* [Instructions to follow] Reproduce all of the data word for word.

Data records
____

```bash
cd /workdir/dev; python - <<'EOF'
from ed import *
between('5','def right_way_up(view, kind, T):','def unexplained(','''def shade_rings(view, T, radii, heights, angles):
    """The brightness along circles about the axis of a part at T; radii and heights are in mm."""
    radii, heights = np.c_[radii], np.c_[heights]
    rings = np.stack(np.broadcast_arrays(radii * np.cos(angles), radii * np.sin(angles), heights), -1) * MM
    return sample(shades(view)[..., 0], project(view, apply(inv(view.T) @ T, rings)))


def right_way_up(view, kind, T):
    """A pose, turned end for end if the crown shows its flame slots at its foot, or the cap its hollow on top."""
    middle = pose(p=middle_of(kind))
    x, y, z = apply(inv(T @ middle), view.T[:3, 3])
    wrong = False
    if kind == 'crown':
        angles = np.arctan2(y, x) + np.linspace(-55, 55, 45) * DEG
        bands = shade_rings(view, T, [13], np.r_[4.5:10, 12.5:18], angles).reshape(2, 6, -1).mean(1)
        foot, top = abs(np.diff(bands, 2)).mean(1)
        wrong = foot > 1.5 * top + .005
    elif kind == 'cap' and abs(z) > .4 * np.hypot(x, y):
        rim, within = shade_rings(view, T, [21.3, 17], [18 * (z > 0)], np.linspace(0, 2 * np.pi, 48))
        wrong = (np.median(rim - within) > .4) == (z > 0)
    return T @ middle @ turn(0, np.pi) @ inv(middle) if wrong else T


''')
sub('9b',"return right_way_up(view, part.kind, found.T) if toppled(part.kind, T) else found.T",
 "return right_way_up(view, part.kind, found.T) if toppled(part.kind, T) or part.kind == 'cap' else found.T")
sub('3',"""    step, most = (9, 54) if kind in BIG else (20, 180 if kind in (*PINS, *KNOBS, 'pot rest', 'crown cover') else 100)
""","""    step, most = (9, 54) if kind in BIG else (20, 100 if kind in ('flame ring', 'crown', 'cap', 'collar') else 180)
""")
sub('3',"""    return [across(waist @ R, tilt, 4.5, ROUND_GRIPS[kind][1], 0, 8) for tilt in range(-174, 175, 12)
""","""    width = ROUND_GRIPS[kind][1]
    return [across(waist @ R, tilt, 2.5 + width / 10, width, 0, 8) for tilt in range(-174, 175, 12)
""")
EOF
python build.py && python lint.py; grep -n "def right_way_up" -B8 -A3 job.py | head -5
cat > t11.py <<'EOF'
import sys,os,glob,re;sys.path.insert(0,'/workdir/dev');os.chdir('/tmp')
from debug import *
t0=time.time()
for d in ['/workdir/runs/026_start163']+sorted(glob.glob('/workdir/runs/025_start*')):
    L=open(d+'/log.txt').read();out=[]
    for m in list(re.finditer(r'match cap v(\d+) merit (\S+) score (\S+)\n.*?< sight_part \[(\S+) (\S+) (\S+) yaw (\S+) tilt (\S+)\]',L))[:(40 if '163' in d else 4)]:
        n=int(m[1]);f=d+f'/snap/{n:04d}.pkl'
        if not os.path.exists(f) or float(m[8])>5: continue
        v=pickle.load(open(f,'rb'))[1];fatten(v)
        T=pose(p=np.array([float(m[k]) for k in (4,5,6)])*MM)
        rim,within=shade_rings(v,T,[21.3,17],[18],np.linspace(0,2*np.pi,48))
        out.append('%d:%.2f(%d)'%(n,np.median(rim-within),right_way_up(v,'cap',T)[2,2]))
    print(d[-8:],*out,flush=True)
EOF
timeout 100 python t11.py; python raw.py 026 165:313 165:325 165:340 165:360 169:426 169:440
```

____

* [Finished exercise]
```bash
cd /workdir/dev; python - <<'EOF'
from ed import *
between('5','def right_way_up(view, kind, T):','def unexplained(','''def shade_rings(view, T, radii, heights, angles):
    """The brightness along circles about the axis of a part at T; radii and heights are in mm."""
    radii, heights = np.c_[radii], np.c_[heights]
    rings = np.stack(np.broadcast_arrays(radii * np.cos(angles), radii * np.sin(angles), heights), -1) * MM
    return sample(shades(view)[..., 0], project(view, apply(inv(view.T) @ T, rings)))


def right_way_up(view, kind, T):
    """A pose, turned end for end if the crown shows its flame slots at its foot, or the cap its hollow on top."""
    middle = pose(p=middle_of(kind))
    x, y, z = apply(inv(T @ middle), view.T[:3, 3])
    wrong = False
    if kind == 'crown':
        angles = np.arctan2(y, x) + np.linspace(-55, 55, 45) * DEG
        bands = shade_rings(view, T, [13], np.r_[4.5:10, 12.5:18], angles).reshape(2, 6, -1).mean(1)
        foot, top = abs(np.diff(bands, 2)).mean(1)
        wrong = foot > 1.5 * top + .005
    elif kind == 'cap' and abs(z) > .4 * np.hypot(x, y):
        rim, within = shade_rings(view, T, [21.3, 17], [18 * (z > 0)], np.linspace(0, 2 * np.pi, 48))
        wrong = (np.median(rim - within) > .4) == (z > 0)
    return T @ middle @ turn(0, np.pi) @ inv(middle) if wrong else T


''')
sub('9b',"return right_way_up(view, part.kind, found.T) if toppled(part.kind, T) else found.T",
 "return right_way_up(view, part.kind, found.T) if toppled(part.kind, T) or part.kind == 'cap' else found.T")
sub('3',"""    step, most = (9, 54) if kind in BIG else (20, 180 if kind in (*PINS, *KNOBS, 'pot rest', 'crown cover') else 100)
""","""    step, most = (9, 54) if kind in BIG else (20, 100 if kind in ('flame ring', 'crown', 'cap', 'collar') else 180)
""")
sub('3',"""    return [across(waist @ R, tilt, 4.5, ROUND_GRIPS[kind][1], 0, 8) for tilt in range(-174, 175, 12)
""","""    width = ROUND_GRIPS[kind][1]
    return [across(waist @ R, tilt, 2.5 + width / 10, width, 0, 8) for tilt in range(-174, 175, 12)
""")
EOF
python build.py && python lint.py; grep -n "def right_way_up" -B8 -A3 job.py | head -5
cat > t11.py <<'EOF'
import sys,os,glob,re;sys.path.insert(0,'/workdir/dev');os.chdir('/tmp')
from debug import *
t0=time.time()
for d in ['/workdir/runs/026_start163']+sorted(glob.glob('/workdir/runs/025_start*')):
    L=open(d+'/log.txt').read();out=[]
    for m in list(re.finditer(r'match cap v(\d+) merit (\S+) score (\S+)\n.*?< sight_part \[(\S+) (\S+) (\S+) yaw (\S+) tilt (\S+)\]',L))[:(40 if '163' in d else 4)]:
        n=int(m[1]);f=d+f'/snap/{n:04d}.pkl'
        if not os.path.exists(f) or float(m[8])>5: continue
        v=pickle.load(open(f,'rb'))[1];fatten(v)
        T=pose(p=np.array([float(m[k]) for k in (4,5,6)])*MM)
        rim,within=shade_rings(v,T,[21.3,17],[18],np.linspace(0,2*np.pi,48))
        out.append('%d:%.2f(%d)'%(n,np.median(rim-within),right_way_up(v,'cap',T)[2,2]))
    print(d[-8:],*out,flush=True)
EOF
timeout 100 python t11.py; python raw.py 026 165:313 165:325 165:340 165:360 169:426 169:440
```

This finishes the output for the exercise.